Populist Duda in hairline win
Historic re-election
WARSAW, Poland (AFP) — Polish President Andrzej Duda squeezed past a Europhile rival to win re-election, official results showed Monday, but the narrow victory put allies in the populist right-wing Law and Justice (PiS) party on the back foot.
Seeking close ties with US President Donald Trump, Duda has vowed to tighten already restrictive laws against abortion, and campaigned against LGBT rights.
Trump on Monday congratulated Duda on his “historic re-election.”
“Looking forward to continuing our important work together,” he wrote on Twitter.
The incumbent won a new five-year term with 51.03 percent of Sunday’s vote against 48.97 percent for Warsaw’s liberal mayor Rafal Trzaskowski, according to final results from
the country’s electoral commission.
Trzaskowski had vowed to mend ties with the European Union.
European Commission president Ursula von der Leyen congratulated Duda on his win, tweeting that she looked “forward to working with him on the many challenges Europe and Poland have to face together.”
Trzaskowski had vowed to mend ties with the European Union.
Experts said the result means the governing PiS party, which has been criticized at home and abroad for reforms of the judiciary seen as eroding democratic freedoms, will face a more confident opposition.

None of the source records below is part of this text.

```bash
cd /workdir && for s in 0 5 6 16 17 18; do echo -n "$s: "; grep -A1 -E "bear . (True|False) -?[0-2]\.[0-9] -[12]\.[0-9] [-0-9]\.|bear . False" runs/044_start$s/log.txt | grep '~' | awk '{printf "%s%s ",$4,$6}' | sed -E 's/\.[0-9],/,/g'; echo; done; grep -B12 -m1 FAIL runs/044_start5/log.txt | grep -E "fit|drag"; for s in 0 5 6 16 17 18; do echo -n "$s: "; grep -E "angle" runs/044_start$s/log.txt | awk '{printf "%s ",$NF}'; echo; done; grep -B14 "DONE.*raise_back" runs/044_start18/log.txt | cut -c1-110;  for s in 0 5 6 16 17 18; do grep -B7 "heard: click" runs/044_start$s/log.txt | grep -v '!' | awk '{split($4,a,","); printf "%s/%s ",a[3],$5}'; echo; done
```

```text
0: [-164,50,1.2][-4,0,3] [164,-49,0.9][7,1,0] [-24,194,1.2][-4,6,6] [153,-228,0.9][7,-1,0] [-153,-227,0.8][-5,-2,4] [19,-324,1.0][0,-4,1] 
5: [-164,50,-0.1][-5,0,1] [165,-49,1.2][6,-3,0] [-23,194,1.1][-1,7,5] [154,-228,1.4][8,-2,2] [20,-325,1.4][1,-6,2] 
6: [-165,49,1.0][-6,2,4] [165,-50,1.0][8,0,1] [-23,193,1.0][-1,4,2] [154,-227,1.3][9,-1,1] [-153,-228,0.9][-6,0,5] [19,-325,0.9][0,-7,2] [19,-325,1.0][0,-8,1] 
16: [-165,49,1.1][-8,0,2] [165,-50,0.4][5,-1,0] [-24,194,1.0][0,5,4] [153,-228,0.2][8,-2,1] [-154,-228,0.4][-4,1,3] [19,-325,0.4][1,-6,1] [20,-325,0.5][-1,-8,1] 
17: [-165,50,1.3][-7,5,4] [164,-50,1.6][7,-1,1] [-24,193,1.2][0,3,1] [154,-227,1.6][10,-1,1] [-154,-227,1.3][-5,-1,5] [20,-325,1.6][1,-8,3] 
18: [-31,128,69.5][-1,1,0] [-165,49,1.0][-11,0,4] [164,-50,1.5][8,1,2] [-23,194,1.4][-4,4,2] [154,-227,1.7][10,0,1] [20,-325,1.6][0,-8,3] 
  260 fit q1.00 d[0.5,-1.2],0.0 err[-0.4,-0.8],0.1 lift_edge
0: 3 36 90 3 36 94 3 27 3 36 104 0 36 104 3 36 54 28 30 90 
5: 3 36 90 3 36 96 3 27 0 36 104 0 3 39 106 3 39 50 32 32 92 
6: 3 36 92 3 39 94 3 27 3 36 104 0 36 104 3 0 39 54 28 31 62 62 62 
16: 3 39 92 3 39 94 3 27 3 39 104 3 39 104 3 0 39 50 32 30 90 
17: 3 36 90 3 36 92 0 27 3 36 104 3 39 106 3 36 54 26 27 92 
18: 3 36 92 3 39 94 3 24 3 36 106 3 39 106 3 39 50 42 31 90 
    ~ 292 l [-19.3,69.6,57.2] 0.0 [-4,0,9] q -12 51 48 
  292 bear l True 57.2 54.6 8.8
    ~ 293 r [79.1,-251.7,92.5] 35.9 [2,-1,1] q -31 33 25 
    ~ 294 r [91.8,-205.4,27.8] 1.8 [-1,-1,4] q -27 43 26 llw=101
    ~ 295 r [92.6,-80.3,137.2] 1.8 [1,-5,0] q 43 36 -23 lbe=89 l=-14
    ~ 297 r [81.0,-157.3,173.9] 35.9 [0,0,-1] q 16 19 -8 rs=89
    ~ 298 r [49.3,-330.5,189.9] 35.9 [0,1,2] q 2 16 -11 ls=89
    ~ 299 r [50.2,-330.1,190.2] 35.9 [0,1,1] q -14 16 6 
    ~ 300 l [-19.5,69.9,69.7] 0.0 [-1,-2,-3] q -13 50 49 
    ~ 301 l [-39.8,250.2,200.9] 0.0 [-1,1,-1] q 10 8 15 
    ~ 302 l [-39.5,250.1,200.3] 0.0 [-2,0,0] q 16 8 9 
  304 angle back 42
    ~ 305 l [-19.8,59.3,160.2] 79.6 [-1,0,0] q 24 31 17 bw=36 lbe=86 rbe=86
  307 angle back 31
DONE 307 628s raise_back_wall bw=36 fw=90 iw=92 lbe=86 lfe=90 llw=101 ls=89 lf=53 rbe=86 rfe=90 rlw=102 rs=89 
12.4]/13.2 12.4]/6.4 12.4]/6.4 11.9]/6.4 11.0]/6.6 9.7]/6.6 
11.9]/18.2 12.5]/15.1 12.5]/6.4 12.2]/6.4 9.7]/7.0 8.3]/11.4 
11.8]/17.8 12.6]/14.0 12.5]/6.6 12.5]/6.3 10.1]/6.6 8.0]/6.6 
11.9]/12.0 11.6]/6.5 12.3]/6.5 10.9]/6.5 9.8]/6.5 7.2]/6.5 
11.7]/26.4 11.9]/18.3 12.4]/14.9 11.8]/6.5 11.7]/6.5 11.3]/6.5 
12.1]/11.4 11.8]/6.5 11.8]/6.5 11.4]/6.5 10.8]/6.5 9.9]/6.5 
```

“President Duda has won the election, but the real success is for Rafal Trzaskowski and the opposition which has gained ground,” said Kazimierz Kik, a political expert from Kielce University.
Anna Materska-Sosnowska, a Warsaw University political scientist, warned there was a “realistic” risk that Poland could begin to resemble Hungary, which has been accused of drifting towards authoritarianism under nationalist Prime Minister Viktor Orban.